WASHINGTON D.C. – Federal policymakers have recently raised the alarm on the adverse impacts of vertical integration in the healthcare sector. The takeaways from recent Congressional hearings on these issues echo concerns that HME suppliers and stakeholders have been expressing about healthcare entities that control multiple aspects of the patient-care continuum.
Across multiple House and Senate hearings in May, legislators questioned the concentration of power in insurers that also own physician group practices, pharmacy benefit manager (PBM) groups, and claims processing companies. Senators and Representatives peppered their remarks and questions with turns of phrase such as:
- “We have already seen consolidation drive up prices and decrease access to patient care.” (Rep. John Joyce – R-PA)

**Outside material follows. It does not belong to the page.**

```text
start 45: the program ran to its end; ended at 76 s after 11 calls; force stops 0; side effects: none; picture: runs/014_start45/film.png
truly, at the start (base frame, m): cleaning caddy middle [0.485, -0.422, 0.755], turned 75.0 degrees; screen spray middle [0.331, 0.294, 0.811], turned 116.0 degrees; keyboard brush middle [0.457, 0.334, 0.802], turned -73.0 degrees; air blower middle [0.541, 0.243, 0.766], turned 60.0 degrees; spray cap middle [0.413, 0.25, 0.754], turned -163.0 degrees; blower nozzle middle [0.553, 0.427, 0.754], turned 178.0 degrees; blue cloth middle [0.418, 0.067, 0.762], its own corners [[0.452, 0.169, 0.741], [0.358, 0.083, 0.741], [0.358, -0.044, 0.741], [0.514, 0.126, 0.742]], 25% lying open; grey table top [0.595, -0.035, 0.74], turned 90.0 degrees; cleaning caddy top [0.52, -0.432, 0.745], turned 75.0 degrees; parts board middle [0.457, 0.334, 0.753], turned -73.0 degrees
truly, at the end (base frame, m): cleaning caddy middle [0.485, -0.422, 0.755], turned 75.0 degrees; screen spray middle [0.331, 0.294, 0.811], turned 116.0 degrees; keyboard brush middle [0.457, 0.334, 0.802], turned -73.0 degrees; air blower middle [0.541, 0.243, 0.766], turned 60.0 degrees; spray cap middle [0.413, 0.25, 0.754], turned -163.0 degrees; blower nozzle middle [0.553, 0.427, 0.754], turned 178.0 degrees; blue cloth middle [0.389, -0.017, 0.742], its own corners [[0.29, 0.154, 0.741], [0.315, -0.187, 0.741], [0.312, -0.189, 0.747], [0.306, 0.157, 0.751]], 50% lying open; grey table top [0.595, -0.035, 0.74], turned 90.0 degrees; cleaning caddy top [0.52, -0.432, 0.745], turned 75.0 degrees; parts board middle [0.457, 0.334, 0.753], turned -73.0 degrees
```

- “The data spells out a troublesome picture of the current state of health care markets and the impact of consolidation on spending. In fact, CBO stated that consolidation has increased federal health spending and costs for patients while limiting their choices and decreasing patient access to quality care.” (Rep. Jodey Arrington – R-TX)
- “For patients in San Diego and across the U.S., consolidation and vertical integration often leads to higher costs and less price transparency, which we know is a really important aspect of competition in markets that are functioning.” (Rep. Scott Peters – D-CA)
- “This vertical integration that exists in health care in general has got to end.” (Rep. Buddy Carter – R-GA)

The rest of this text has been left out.